Manny Ramirez is rehabbing during his 50 game suspension with a minor league team. In the best interests of baseball, some are asking that the rehab be with the Washington Nationals. Contributor Janice Hough of Palo Alto, California (www.leftcoastsportsbabe.com)
 
 
The arrest of a Florida steroids dealer who claims he has sold the drug to members of the Washington Nationals raises questions as to whether the drugs can still be called performance enhancing.

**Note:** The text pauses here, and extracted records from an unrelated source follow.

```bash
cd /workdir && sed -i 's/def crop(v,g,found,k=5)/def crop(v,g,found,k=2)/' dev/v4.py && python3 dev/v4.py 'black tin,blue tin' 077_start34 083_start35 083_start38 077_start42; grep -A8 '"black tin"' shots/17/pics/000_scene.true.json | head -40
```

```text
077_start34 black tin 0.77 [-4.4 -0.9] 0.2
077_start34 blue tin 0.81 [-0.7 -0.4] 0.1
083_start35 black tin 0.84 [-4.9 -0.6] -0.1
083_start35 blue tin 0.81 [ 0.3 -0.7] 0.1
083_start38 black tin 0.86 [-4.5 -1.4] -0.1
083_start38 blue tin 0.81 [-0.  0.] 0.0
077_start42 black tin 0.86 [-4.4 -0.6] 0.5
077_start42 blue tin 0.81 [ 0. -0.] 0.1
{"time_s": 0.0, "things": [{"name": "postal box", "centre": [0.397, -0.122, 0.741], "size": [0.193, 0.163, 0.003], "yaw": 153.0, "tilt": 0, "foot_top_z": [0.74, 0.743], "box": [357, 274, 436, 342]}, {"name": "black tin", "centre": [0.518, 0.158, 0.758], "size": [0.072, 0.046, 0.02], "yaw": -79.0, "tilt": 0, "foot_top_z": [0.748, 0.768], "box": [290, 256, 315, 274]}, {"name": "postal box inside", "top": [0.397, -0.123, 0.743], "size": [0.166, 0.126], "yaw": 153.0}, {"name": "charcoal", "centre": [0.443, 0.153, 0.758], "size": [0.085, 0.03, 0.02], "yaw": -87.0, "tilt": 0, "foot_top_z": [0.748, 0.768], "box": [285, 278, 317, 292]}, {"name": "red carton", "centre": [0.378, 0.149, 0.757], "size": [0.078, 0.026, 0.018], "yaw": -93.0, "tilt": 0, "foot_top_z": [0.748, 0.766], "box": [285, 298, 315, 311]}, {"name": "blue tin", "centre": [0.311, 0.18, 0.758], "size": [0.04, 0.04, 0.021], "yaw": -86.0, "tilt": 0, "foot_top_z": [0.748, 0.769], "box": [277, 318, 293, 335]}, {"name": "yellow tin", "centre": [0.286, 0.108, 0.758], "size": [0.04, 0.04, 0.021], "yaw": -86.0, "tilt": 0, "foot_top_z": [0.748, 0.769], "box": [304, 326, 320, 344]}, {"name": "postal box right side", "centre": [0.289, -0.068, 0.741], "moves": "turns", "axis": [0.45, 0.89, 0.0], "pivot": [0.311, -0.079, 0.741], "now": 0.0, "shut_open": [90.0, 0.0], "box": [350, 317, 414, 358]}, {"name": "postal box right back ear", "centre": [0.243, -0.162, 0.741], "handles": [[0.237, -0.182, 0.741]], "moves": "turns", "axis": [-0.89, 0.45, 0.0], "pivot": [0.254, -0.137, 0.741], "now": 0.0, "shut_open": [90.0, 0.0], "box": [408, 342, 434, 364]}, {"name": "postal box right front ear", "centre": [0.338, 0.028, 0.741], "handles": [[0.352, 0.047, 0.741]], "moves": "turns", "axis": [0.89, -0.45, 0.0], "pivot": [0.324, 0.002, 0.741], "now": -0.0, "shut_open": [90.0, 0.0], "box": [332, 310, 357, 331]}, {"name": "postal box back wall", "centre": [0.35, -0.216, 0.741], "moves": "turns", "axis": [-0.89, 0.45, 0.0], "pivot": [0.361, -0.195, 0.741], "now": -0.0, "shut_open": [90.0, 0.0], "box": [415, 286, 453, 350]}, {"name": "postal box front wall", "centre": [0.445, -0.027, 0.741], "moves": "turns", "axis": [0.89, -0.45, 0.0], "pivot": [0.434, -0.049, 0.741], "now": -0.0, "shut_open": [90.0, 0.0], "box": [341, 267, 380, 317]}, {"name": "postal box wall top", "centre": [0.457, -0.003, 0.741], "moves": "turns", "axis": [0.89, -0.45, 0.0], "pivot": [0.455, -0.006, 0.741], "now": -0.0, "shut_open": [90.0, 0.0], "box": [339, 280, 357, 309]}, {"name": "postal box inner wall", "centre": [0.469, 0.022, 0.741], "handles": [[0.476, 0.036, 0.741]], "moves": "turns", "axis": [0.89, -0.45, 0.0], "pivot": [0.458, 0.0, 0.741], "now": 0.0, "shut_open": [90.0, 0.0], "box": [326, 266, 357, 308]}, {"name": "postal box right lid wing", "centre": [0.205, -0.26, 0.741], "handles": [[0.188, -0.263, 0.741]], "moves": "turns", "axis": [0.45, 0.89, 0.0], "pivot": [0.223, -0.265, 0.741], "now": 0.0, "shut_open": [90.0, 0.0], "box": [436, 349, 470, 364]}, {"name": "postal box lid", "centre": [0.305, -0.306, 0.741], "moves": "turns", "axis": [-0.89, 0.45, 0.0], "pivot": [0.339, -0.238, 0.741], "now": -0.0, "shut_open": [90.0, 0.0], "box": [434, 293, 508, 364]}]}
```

Calgary Flames GM Darryl Sutter says he doesn't use Twitter calling it too wordy.  Contributor Derek Wilken of Calgary (http://smacksport.blogspot.com/)
 
 
The University of Texas beat Boston College in 25 innings Saturday – the longest college baseball game in NCAA history. The game was so long that there were three seventh-inning Twitters!
Susan Boyle finished in second-place in the finals of “Britain’s Got Talent” on Saturday. First place went to Helio Castroneves

Comedy writer Jerry Perisho http://monologuewriter.blogspot.com/
 
 
 Stating that they're too heavy and are adversely affecting her game, Romanian tennis player Simona Halep is having surgery to reduce her breasts. I hear they're calling it a Mannyplasty.
 
Ted Williams' fishing license and personal notes on local fishing holes have been stolen during an auction preview in New Hampshire. Was it ice fishing?
 
A doctor says that Lamar Odom's inconsistency in the playoffs is due to a large amount of candy consumption that leads to highs and crashes. So, when Lamar is on the court, I guess the Lakers go into a Twinkie Defense. Contributor Bill Littlejohn of South Lake Tahoe, California
  

Buffalo's mayor presented Terrell Owens with the key to the city. In my office pool, I've got the first week in November for the mayor having the lock changed. Scott Ostler of the San Francisco Chronicle.

And in case you missed it:

  
Sorry I couldn't catch you. I was just picking up all the money falling out of your pockets.
Detroit Lions defensive end Eric Hicks (as reported by the Detroit News), during a recent team workout, after he failed to run down $41.7 million rookie quarterback Matthew Stafford on a rollout play.